Reconnaître et gérer un cheval en colique
Signes cliniques :

  • inappétence,
  • changement de comportement : gratte le sol, se roule, regarde son ventre (parfois le mord et le frappe), agité, anxieux, se met en position pour uriner, flehmen, « joue » avec l’abreuvoir,
  • respiration rapide, naseaux dilatés,
  • transpiration excessive,
  • ventre gonflé.

Afin de déterminer l’urgence, voici différents indicateurs qui pourront être communiqués au vétérinaire :

  • température  : 37,5°C pour un étalon, 37,8°C pour une jument et 38,5°C pour un poulain,
  • couleur et humidité des gencives : de rose pâle à violet, violet étant la couleur la plus grave,
  • rythme cardiaque sérieux au-delà de 60 bat/min,
  • respiration : en temps normal 10-20/min, 30-40/min pour un poulain,
  • déshydratation : test du pli de peau.

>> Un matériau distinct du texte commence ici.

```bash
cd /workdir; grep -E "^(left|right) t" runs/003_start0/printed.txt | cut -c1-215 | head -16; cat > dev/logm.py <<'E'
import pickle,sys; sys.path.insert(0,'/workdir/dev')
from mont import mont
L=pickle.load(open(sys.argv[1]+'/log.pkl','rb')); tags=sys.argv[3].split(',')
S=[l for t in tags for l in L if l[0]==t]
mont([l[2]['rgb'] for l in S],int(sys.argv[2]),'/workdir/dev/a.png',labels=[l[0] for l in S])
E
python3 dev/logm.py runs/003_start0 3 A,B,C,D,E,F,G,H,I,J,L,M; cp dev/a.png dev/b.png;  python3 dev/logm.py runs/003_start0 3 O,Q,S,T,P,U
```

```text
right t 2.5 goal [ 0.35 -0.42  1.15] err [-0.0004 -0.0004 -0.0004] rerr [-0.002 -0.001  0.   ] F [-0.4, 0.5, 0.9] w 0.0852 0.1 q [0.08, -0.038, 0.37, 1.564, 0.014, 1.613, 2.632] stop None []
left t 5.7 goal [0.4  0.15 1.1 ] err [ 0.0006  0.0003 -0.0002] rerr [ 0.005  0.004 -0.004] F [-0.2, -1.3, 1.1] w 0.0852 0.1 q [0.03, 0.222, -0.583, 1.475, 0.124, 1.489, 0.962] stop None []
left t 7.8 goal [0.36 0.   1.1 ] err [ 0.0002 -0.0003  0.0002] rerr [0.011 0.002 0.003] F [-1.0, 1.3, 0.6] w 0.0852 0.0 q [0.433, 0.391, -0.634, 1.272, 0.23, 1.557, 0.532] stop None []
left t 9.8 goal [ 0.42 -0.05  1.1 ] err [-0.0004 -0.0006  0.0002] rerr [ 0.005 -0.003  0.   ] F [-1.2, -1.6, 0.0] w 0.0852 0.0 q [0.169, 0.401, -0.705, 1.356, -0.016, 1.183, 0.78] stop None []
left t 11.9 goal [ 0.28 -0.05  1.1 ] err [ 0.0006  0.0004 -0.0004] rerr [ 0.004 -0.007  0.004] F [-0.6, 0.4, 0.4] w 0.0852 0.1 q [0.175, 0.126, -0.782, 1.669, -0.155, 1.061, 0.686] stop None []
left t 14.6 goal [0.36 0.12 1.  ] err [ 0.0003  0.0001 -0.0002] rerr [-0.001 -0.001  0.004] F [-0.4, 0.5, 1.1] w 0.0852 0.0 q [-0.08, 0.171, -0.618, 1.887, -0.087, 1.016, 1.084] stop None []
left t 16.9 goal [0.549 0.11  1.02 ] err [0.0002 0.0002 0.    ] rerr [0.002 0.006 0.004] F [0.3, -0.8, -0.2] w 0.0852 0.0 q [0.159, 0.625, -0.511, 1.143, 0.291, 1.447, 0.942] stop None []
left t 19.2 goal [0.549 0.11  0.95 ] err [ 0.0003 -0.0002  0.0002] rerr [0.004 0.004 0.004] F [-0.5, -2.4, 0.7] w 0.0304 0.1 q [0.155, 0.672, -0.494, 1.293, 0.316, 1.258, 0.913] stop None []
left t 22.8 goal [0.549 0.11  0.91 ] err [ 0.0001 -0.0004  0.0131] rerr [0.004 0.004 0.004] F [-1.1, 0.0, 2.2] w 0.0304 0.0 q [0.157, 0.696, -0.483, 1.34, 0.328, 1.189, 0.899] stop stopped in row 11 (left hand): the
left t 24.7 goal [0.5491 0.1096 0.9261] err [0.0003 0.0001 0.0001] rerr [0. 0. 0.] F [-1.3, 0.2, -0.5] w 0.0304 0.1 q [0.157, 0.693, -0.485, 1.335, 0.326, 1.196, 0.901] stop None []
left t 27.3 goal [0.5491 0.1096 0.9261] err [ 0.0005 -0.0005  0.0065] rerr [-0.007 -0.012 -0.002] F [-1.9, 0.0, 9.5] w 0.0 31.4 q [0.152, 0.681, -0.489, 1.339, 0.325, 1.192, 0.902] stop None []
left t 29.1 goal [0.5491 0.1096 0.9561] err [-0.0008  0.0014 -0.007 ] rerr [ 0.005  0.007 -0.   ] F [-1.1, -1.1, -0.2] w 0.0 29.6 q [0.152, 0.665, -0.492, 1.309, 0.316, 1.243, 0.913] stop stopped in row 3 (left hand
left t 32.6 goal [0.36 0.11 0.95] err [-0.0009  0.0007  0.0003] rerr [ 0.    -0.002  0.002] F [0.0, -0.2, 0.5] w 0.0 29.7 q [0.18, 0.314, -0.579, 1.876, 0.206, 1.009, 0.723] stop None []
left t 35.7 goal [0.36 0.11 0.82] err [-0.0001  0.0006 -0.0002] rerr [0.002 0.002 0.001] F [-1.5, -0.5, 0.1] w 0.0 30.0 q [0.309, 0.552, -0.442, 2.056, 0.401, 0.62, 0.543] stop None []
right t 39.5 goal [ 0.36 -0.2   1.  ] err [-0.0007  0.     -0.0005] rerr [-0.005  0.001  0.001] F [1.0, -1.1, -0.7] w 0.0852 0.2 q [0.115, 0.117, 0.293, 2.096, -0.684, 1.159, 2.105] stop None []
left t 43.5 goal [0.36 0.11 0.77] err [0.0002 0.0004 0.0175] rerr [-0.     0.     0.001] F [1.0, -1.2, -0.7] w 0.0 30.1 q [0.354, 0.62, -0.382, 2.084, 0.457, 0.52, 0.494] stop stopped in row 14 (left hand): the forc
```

Lorsqu’une colique est décelée, il faut, en premier lieu, appeler le vétérinaire : plus les coliques sont prises en charge tôt, plus le taux de survie est élevé. Puis, dans le calme, voici quelques conseils à suivre en attendant sa venue :

  • empêcher le cheval de manger, mais lui laisser l’accès à l’eau,
  • le marcher (mais sans l’obliger), et le laisser se rouler s’il en a envie (pailler le box en quantité suffisante pour éviter les blessures, ou le laisser en liberté),
  • en accord avec le vétérinaire seulement, administrer un antispasmodique et/ou un tranquillisant ;
  • le couvrir si besoin (en cas de baisse de température),
  • faire le point sur les changements notoires susceptibles d’avoir déclenché la colique (alimentation, suivi vermifuge, activité physique), identifier et éventuellement prélever les derniers crottins (s’il y en a ou non),
  • préparer le transport.

Enfin, rappelons qu’il ne faut en aucun cas procéder à une quelconque intervention vétérinaire (toucher rectal, injections, administrer de l’huile minérale par voie nasogastrique, nourrir avec du son ou du mash, etc.).

Concernant l’intervention chirurgicale :

  • 10% des coliques sont concernées,
  • intervention longue (2 à 5 heures) réalisée par une équipe d’au moins 4 personnes,
  • hospitalisation d’une dizaine de jours,
  • coût de l’intervention : entre 4000 et 6000 euros,
  • les chevaux bien opérés ne présenteront pas plus de risque de récidive qu’un autre cheval.
La meilleure prévention est d'assurer une alimentation lente, de minimiser le stress, et de réaliser un suivi parasitaire et dentaire régulier.
La meilleure prévention est d’assurer une alimentation lente, de minimiser le stress, et de réaliser un suivi parasitaire et dentaire régulier.

Prévention
Les coliques sont principalement d’origine alimentaire (conséquences d’un mode de vie moderne, la colique est comme une épée de Damoclès) : pour le propriétaire, c’est donc la première piste de réflexion. Tous les chevaux ne sont pas égaux face aux coliques, certains y seront plus sensibles, tandis que d’autres ne seront jamais concernés. Dans le cas de coliques récidivantes, il est essentiel de collaborer avec un vétérinaire. L’automne et l’hiver sont deux saisons propices aux coliques, la vigilance doit donc être doublée durant cette période :

  • réduire la richesse des rations (lors de la mise en box l’hiver, ne pas surcharger les premières rations) et garantir l’accès au fourrage,
  • garantir l’accès à une eau propre et à température ambiante,
  • établir un protocole de vermifugation efficace et personnalisé,
  • soutenir le microbiote intestinal,
  • établir un suivi dentaire et ostéopathique régulier,
  • maintenir un poids optimal,
  • réduire les sources de stress (transport, séparation, etc.) et le séjour en box,
  • réaliser des transitions alimentaires progressives (courts séjours à l’herbe, introduction progressive d’un nouvel aliment…).